A veces se despedía con un acento extraño por lo familiar, “voy por cigarrillos”, y demoraba horas sin razón aparente. Hasta que convirtió las horas en un para siempre. Sin despedirse, sin preámbulos, sin cartas, sin excusas, sin un beso, con la contrariedad de la rutina.

Sí, debo confesar que con los días su ausencia se transformó en una especie de dolor, o algo tan tan cercano a eso que aún me produce un sentimiento de tristeza cada vez que lo recuerdo. Fue un sueño: viajábamos en un tren, un tren que daba vueltas por las calles de los barrios altos e incluso se metía dentro de las casas, barrios donde trabajamos de jóvenes voluntarios en organizaciones populares para la construcción de viviendas.
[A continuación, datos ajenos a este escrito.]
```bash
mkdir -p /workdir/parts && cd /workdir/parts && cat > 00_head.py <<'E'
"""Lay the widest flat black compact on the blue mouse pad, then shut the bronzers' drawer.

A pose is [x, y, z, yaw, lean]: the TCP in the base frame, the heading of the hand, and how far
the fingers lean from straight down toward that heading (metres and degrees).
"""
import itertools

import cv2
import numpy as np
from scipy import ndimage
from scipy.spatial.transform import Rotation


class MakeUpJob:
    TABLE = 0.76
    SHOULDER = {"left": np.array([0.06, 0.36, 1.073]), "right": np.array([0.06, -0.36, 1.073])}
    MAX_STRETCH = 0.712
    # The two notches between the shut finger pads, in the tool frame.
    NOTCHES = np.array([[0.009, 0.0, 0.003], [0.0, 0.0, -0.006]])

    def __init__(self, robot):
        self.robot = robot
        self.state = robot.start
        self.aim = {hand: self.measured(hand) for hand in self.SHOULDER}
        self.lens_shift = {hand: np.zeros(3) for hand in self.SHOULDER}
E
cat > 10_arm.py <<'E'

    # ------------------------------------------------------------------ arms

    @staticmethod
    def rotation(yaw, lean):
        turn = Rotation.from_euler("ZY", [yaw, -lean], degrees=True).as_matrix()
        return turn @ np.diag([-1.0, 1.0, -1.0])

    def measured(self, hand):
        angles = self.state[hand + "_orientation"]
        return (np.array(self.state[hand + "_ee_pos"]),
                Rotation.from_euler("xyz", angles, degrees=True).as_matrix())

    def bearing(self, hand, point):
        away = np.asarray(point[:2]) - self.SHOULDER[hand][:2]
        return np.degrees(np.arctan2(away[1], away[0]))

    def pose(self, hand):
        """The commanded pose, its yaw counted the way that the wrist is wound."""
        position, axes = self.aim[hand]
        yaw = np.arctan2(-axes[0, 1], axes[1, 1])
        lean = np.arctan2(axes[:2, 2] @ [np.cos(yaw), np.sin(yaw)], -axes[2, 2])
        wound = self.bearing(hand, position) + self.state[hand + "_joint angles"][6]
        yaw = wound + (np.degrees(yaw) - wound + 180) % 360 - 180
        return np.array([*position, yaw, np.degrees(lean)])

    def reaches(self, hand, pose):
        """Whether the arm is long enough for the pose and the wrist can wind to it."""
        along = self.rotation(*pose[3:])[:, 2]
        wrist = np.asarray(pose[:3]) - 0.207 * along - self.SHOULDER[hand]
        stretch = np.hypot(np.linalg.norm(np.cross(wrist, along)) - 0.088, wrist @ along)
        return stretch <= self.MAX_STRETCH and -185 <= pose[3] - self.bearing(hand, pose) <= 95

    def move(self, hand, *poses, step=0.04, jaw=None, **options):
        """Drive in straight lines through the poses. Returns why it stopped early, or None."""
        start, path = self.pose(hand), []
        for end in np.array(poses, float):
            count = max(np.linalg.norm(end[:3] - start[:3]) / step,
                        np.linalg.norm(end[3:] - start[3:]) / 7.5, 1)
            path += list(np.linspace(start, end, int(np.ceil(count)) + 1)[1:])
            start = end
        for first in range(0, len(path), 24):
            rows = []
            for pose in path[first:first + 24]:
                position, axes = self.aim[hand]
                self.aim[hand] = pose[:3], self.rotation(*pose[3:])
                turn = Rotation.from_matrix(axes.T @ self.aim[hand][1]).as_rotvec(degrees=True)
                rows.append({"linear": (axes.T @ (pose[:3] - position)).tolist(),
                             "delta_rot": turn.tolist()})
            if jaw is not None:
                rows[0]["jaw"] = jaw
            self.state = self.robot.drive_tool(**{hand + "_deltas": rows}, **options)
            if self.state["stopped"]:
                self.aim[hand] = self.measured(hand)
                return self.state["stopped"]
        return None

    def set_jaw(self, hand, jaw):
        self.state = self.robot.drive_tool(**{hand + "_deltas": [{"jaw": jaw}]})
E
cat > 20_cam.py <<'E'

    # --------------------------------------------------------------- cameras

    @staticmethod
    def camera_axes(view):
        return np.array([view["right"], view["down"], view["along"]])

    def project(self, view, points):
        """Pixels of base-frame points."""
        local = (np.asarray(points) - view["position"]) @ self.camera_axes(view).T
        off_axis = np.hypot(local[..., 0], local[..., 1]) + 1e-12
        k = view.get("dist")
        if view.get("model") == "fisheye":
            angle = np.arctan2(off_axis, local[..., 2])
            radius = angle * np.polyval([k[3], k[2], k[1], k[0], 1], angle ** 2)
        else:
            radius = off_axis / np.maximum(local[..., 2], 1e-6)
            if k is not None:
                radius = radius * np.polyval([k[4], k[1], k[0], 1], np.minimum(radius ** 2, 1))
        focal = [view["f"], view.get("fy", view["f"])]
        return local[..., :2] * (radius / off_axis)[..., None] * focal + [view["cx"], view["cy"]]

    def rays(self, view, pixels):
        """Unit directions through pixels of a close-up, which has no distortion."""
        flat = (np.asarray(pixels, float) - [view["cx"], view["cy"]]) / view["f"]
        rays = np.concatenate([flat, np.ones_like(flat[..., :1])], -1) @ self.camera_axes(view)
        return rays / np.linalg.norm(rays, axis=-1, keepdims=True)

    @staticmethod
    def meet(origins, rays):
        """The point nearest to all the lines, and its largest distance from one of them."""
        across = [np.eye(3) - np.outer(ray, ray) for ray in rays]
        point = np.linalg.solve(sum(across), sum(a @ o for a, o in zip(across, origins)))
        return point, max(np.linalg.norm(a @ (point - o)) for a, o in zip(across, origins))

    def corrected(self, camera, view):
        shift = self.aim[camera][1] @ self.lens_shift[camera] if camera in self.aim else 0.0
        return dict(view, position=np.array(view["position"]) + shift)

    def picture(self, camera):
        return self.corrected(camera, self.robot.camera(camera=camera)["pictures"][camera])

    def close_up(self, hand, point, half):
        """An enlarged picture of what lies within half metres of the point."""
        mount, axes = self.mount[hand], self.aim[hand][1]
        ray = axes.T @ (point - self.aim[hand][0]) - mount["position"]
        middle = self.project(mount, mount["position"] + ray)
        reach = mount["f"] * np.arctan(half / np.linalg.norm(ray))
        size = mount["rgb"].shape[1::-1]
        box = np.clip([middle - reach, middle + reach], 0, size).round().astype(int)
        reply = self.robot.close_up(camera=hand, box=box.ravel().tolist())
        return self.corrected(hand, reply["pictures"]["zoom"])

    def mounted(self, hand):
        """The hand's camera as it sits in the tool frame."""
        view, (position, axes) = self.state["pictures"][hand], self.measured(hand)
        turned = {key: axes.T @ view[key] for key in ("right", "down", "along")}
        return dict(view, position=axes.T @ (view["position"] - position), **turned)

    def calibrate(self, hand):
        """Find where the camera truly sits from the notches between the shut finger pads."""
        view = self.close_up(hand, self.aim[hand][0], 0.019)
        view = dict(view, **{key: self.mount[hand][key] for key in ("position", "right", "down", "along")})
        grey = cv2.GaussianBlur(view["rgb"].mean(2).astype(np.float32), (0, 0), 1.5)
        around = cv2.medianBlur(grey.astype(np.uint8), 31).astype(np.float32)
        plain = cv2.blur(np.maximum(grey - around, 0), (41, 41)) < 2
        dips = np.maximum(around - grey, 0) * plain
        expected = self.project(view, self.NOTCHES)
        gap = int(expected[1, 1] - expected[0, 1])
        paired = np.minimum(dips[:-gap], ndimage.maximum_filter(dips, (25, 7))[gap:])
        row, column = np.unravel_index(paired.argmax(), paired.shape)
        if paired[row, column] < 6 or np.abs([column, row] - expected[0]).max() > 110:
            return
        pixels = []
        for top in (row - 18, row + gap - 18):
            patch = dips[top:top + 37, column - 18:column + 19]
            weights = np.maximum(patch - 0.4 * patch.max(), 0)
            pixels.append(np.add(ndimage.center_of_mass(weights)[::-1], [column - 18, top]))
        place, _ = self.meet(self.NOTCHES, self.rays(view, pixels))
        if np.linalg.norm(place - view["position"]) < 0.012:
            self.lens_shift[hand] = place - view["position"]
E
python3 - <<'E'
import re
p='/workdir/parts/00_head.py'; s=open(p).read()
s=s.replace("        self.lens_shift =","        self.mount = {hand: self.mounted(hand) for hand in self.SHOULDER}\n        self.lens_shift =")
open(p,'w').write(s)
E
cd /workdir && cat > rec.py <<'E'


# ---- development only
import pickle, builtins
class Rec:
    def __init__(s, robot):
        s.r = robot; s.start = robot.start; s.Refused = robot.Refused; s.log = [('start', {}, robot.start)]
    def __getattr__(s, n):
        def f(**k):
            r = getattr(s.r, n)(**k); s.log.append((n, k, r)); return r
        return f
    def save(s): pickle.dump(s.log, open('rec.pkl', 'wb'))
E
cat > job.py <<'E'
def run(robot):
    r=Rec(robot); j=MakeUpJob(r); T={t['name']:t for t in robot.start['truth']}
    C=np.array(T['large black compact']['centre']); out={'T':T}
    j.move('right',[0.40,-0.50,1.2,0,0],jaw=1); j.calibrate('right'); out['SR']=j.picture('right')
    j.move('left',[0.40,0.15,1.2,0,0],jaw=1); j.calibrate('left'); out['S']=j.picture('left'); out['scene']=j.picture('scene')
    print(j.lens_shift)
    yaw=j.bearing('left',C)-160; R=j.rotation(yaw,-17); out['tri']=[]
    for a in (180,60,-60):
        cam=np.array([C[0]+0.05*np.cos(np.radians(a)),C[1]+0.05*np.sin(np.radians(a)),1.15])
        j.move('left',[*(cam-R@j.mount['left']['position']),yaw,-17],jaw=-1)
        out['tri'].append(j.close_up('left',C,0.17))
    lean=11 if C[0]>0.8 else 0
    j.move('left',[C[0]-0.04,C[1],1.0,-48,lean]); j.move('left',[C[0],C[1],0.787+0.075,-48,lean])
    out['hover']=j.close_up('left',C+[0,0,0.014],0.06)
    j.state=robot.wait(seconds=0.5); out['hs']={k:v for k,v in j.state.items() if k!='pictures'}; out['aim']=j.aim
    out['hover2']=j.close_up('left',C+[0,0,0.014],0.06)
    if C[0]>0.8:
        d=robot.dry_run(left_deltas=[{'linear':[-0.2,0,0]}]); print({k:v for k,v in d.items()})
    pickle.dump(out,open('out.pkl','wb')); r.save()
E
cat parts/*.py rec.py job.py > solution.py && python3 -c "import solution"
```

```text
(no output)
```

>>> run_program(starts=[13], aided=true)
De pronto, ya no estábamos en el tren, ahora colgábamos de un árbol, a punto de caer a un río. Desde abajo alguien miraba fijamente a mi esposa. Ella caía en sus brazos. Por unos segundos quedaban extasiados, después se alejaba llorosa. En el sueño me confesaba que ese hombre fue su primer amor a los doce años hasta que los padres se lo llevaron a vivir al otro lado de la ciudad, pero que él le prometió volver y ella lo esperó toda su vida. No pude resistirlo, su amor por ese joven era tan grande que me avasalló.